Although not much is known regarding the action of KIF26B on microtubules, it has been mentioned to be crucial for proper axonal outgrowth and kidney development processes, as it regulates the adhesion of the embryonic kidney mesenchyme (26). To the best of our knowledge, no investigation has already proposed the possible link between rs12407427 T/C polymorphism located in this gene and the risk of cancer and neurologic disorders. Few studies have already argued the association of rs12407427 T/C polymorphism and keratoconus susceptibility without explaining the exact underlying mechanism (12, 13). Accordingly, using cohorts from replication studies, the C allele's presence is significantly associated with the risk of keratoconus in white ethnicities (27), which was in agreement with our findings regarding this correlation with SZN and BC susceptibility. Our results are inconsistent with the reports of previously published works emphasizing the role of genetic mutations in the other KIFs and SZN development. Two of KIF2 gene polymorphisms, rs2289883 and rs464058, are located at 5q12.1 region and have been significantly correlated with SZN susceptibility (28). Dramatic associations of four KIF17 gene missense polymorphisms (rs2296225, rs13375609, rs631375, and rs522496) and the risk of SZN was also reported, while only the allelic frequency of rs2296225 locus was observed to be significantly different between these patients and controls (29). In a study on a Chinese population, subgroup analyses showed that the G allele at rs17401966 of the KIF1B gene significantly reduced the risk for hepatocellular carcinoma (30). Moreover, no significant associations were discovered regarding rs296565, rs56368827, rs3738255, and rs3198583 polymorphisms located within the KIF21B gene and ankylosing spondylitis development in a Chinese Han population (31). Using SNP linkage panels, another KIF26B polymorphism, rs1148917, has been correlated with the risk of multiplex familial prostate cancer (32). In contrast to what we discovered, a germline mutation in KIF26B rs4498839 (located in the 1q41 region) was not linked with Barrett's esophagus and esophageal adenocarcinoma compared to the ancestry-matched population controls (33).
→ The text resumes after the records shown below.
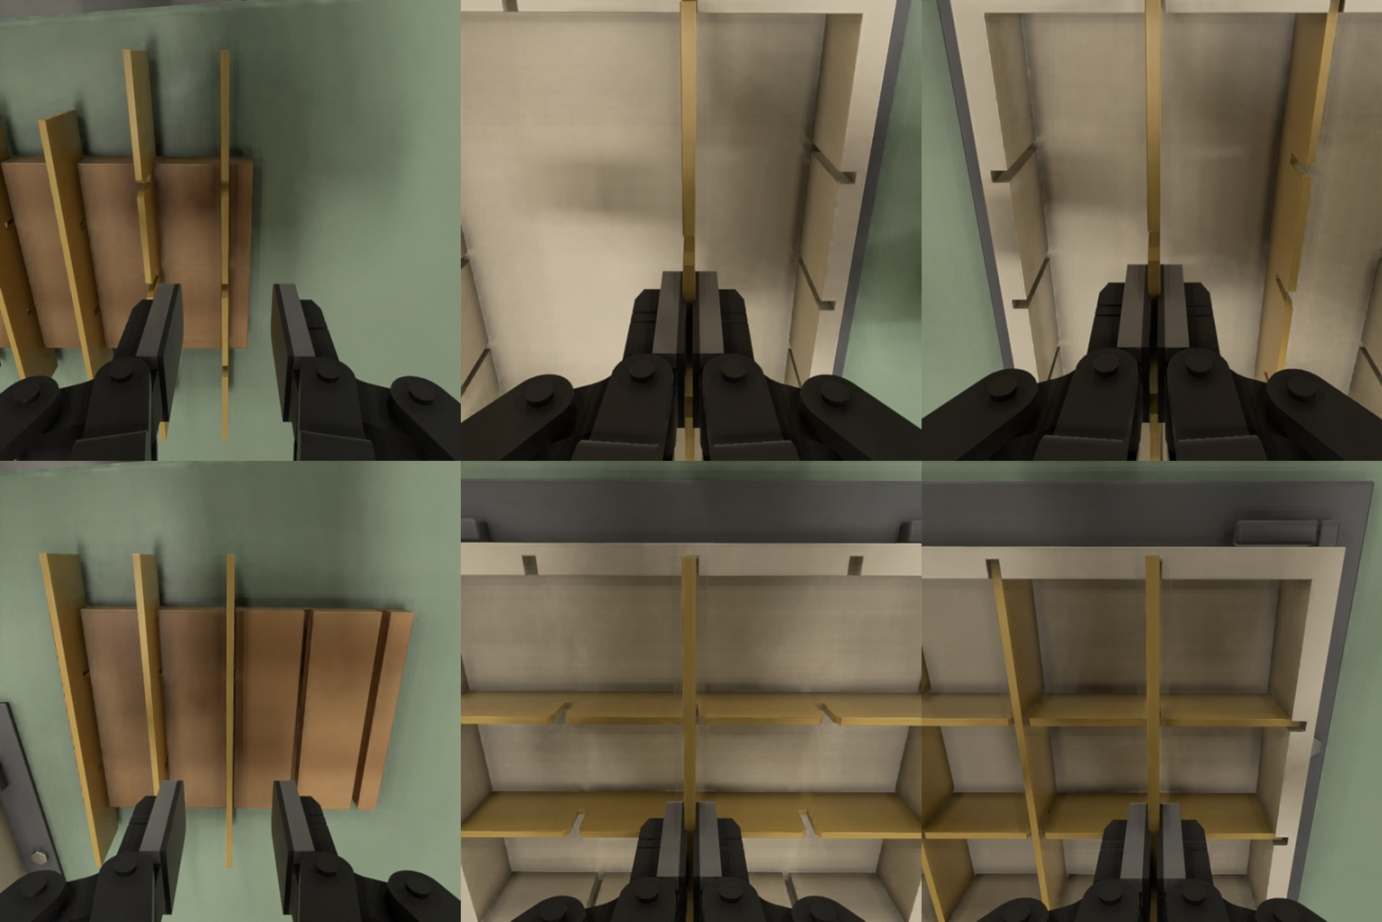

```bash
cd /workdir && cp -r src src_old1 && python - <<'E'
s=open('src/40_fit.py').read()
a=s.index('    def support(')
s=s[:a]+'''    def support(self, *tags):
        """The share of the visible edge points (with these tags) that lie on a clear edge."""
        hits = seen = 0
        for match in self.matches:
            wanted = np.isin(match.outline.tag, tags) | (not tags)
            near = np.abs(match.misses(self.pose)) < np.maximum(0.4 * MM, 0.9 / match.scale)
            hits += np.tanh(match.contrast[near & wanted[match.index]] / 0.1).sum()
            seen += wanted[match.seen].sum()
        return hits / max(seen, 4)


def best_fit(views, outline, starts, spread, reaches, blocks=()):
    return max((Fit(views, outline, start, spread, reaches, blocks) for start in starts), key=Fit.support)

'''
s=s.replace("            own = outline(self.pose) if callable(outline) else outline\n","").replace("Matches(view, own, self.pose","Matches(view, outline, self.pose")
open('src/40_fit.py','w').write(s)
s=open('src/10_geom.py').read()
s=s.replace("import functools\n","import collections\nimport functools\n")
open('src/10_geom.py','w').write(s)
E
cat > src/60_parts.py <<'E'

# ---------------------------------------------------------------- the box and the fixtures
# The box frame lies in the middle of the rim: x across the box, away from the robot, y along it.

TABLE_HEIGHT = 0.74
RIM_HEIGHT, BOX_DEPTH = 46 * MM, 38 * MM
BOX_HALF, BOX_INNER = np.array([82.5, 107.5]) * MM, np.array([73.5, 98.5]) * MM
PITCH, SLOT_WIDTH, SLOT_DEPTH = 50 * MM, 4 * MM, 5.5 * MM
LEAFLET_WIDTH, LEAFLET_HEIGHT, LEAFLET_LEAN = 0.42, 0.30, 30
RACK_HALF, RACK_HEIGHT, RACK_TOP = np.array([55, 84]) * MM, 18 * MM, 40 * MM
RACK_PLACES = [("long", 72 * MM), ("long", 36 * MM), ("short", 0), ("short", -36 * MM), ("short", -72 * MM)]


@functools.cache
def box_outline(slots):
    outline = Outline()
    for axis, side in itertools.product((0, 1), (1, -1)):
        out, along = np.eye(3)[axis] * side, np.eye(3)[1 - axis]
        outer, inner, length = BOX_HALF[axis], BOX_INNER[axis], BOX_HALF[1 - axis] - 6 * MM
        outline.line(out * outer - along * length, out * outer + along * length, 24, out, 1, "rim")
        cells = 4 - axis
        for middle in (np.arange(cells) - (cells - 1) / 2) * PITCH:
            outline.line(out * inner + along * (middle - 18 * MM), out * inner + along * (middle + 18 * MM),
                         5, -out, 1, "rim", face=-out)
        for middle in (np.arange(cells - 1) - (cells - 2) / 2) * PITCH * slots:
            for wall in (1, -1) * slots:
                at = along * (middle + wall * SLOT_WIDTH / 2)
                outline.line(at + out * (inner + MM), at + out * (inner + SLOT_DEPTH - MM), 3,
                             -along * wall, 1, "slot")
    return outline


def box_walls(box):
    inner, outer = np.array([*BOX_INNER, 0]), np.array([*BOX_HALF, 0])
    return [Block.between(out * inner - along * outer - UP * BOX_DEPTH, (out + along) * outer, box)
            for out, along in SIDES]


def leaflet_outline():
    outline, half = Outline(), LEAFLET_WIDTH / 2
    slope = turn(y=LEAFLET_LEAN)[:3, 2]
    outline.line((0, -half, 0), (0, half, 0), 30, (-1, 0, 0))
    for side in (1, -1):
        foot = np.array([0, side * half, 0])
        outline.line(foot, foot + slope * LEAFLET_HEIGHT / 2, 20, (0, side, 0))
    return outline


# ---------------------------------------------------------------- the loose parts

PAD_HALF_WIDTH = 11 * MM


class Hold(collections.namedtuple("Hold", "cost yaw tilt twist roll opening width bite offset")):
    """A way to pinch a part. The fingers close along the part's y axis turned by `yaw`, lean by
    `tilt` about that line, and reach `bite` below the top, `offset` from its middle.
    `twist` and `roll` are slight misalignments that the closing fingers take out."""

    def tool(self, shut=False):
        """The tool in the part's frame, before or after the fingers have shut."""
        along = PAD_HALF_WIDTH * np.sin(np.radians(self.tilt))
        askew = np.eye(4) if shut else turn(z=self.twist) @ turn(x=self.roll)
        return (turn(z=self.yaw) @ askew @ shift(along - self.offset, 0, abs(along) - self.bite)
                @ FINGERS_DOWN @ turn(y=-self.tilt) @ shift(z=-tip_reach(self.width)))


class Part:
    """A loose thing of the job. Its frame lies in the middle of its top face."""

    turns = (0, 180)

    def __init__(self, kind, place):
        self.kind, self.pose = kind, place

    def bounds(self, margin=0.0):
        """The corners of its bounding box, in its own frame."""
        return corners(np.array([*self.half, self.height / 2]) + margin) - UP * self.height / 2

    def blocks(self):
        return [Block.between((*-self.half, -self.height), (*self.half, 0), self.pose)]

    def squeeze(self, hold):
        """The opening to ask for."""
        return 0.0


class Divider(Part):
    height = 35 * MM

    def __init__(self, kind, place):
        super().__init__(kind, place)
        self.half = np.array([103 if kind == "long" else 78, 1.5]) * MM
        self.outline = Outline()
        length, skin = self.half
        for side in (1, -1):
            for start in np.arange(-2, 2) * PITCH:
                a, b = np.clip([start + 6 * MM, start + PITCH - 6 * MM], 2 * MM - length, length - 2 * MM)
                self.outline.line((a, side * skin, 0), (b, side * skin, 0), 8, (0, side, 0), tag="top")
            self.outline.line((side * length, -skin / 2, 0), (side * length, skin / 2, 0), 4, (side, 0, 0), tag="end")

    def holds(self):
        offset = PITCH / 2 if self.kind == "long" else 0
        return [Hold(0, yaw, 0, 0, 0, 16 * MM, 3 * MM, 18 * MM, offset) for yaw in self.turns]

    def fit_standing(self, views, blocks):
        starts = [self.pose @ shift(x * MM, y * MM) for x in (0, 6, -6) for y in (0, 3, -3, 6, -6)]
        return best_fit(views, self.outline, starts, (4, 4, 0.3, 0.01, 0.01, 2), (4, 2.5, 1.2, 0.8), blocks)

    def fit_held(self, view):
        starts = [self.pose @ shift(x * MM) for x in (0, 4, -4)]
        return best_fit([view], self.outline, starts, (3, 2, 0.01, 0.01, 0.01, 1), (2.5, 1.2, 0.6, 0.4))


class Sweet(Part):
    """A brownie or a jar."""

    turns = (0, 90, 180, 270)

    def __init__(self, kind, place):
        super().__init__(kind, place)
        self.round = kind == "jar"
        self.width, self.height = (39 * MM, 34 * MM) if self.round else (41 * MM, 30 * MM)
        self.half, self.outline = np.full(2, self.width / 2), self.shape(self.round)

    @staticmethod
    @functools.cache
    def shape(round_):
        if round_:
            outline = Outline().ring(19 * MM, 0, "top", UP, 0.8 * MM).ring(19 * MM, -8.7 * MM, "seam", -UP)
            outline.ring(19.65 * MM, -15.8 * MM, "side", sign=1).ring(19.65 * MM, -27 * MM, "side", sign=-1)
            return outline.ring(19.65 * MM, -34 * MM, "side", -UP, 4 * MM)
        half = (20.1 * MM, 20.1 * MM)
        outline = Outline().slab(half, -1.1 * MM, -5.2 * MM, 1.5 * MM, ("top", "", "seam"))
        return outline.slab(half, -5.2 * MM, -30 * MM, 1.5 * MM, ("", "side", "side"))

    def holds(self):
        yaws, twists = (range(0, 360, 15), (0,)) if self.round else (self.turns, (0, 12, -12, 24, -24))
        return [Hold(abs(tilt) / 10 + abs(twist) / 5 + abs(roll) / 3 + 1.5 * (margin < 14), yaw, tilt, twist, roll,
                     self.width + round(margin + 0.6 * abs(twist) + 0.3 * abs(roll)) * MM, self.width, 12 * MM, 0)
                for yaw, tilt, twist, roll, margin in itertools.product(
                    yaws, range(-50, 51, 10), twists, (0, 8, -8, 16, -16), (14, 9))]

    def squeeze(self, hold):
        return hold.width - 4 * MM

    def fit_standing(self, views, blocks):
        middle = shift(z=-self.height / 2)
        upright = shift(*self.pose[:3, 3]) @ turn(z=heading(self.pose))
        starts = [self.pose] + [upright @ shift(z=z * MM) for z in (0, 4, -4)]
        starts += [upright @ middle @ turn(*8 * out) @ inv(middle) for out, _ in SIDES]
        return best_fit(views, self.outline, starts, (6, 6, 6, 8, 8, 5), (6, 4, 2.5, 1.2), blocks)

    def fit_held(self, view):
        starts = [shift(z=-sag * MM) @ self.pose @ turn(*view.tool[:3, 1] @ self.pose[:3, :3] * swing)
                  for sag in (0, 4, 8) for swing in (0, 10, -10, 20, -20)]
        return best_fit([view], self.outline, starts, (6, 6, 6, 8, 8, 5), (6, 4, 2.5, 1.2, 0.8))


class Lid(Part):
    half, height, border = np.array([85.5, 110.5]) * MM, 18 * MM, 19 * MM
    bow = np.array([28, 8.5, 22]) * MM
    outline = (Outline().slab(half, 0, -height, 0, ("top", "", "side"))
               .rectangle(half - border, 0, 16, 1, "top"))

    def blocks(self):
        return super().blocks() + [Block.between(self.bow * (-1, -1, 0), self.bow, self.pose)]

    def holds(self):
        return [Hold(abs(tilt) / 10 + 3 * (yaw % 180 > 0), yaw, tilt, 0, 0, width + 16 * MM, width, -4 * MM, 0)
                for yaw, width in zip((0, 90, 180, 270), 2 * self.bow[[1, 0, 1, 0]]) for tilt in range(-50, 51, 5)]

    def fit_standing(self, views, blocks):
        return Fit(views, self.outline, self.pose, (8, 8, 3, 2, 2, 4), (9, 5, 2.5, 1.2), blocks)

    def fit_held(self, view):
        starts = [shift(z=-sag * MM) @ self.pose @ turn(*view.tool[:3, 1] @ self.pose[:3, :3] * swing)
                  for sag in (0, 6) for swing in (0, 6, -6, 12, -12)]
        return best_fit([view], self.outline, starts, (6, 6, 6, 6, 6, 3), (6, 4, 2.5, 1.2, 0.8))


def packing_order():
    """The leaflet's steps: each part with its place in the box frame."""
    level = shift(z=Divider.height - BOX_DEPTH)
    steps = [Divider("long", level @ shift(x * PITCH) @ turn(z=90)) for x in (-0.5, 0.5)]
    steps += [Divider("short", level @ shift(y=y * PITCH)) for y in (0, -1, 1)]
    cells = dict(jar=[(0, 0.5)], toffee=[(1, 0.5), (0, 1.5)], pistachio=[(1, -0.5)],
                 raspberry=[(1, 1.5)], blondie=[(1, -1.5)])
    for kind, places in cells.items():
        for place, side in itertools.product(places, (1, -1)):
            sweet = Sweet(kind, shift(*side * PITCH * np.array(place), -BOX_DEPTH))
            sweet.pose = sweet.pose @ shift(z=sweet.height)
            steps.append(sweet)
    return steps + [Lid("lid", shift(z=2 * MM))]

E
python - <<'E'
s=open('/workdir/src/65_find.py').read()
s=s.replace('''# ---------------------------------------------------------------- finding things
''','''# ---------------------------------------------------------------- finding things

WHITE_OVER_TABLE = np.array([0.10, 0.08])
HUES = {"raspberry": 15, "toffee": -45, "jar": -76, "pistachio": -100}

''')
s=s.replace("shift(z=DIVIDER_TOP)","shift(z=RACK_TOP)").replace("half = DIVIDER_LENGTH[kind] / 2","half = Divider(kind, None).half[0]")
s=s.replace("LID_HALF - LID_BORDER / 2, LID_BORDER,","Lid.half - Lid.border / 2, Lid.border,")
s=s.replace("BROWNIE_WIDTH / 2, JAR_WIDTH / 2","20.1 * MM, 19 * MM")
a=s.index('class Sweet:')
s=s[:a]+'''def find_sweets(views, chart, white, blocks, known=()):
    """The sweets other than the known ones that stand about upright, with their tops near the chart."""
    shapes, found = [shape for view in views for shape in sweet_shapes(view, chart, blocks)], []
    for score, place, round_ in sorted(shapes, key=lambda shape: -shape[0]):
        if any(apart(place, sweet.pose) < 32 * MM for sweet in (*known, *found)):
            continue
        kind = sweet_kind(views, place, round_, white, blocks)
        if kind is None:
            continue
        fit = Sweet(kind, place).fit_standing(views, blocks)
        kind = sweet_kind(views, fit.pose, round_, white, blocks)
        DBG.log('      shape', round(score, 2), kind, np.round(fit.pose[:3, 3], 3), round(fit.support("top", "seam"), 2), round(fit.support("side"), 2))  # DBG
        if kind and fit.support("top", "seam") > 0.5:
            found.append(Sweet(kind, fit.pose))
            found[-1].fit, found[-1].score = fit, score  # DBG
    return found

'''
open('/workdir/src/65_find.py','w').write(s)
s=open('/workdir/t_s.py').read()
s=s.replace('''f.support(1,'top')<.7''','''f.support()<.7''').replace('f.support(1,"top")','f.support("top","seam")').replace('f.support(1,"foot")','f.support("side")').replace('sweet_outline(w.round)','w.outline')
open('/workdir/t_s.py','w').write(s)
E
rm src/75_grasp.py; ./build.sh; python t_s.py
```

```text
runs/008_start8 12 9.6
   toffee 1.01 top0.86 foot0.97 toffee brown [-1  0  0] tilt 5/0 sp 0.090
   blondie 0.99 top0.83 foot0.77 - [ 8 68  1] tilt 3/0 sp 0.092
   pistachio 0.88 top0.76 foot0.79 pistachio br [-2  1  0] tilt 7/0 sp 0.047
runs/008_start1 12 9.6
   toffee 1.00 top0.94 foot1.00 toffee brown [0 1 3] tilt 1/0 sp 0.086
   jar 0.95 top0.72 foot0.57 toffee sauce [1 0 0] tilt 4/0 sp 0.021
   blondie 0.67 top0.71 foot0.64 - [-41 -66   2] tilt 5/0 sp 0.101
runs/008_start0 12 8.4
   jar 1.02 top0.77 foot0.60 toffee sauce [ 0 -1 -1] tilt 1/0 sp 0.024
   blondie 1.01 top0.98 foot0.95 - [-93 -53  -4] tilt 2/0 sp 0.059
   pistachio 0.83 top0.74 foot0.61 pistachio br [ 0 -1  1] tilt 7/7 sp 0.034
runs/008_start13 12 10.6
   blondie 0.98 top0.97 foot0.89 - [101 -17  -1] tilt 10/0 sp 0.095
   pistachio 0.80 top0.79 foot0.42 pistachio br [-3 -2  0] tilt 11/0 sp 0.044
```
KIF26B, a gene with evolutionarily conserved functions, plays essential roles in controlling different aspects of cell proliferation and development of the nervous system. However, the function of KIF26B is not fully understood (9). In this study, we aimed to evaluate if a novel locus located in this gene changes the risk of BC and SZN as two major disorders having possible genetic overlap. As our population differs from other ethnicities considering the genetics, lifestyle, and geographic location, similar studies with a larger sample size could provide more details on the relationship between this KIF26B variant and other malignancies and neurologic or cognitive disorders.

Conclusion

Considering all inheritance models and the frequency of associated alleles, KIF26B rs12407427 T/C gene polymorphism might be a novel genetic biomarker for the onset of SZN and BC, their progression, and development in a sample of the Iranian population. However, further studies on a larger sample size and other races are necessary to confirm our findings.